Joshua Holmes and crew member at mile 121 of the race. Photo Ian Parker.

“When I first heard about the Badwater 135, I could not fathom that kind of exertion in that extreme heat,” says Holmes. “I started doing 100-mile races, I even did a 314-mile race in eight days, but when I applied to Badwater I kept getting rejected. They said I didn’t have enough of a resume. The last time I got rejected I had done twelve 100-mile races. I thought that was plenty!”

Despite the stringent requirements, Kostman also wants to welcome a diverse field of competitors. Last year 40 women and 66 rookies from 26 different countries competed, setting records in each category.

The Badwater 135 boasts  an 82% finishing rate, where in other ultras, which have a lottery system for entry, less than half the field may complete the race.

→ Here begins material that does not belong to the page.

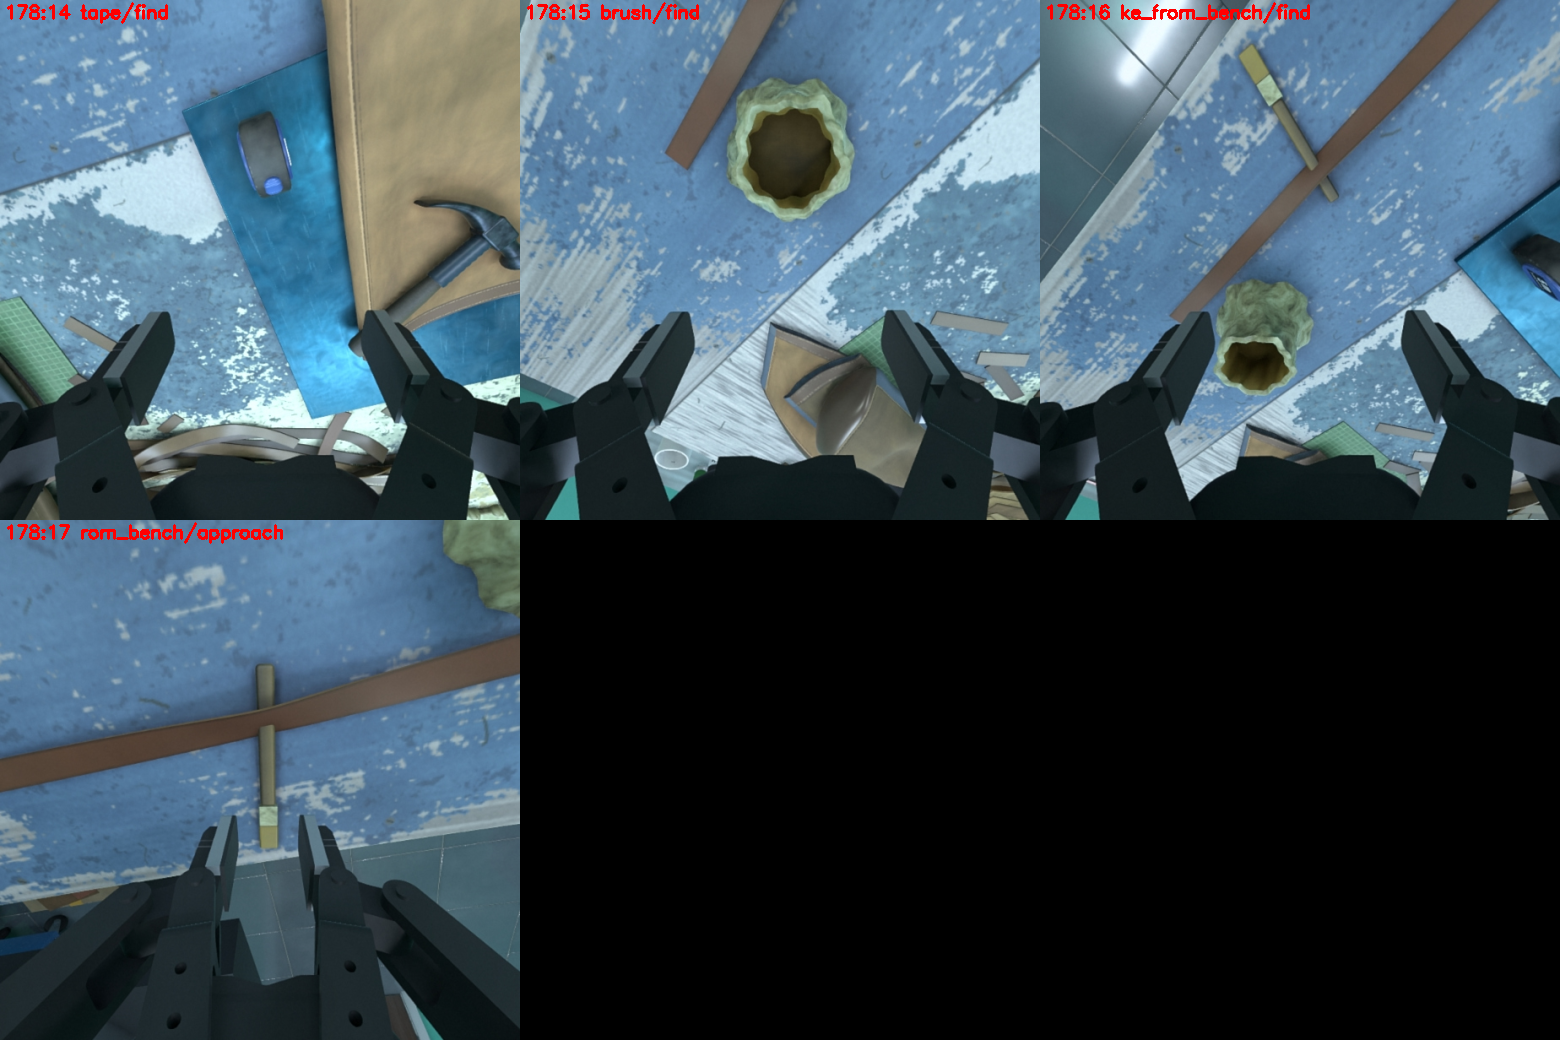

“Some races glorify their DNF — did not finish — rate, but I think that’s ridiculous,” explains Kostman. “We are looking for people who are capable of finishing. My goal is to host a fantastic event, but my bigger goal is to host an even more fantastic event next year. We do that by having a safe event that runs smoothly without incident. The best thing we can do is invite people who are likely to finish, and do it fairly and safely, without creating problems or drama. It’s sort of intentionally but not obnoxiously elitist.”

“When I first heard about Badwater, I thought aliens from another planet must come down to do it, it seemed like an impossible thing. I never thought I’d be at that level but it was something to aim for,” says Holmes. “Now that I’ve done it for a while it’s like a family. It’s the outliers of the outliers in the ultra community. At Badwater 135, you feel like you’re finally in a place where you’re among peers.”


Photo of Ashley Paulson and her support crew crossing the finish line.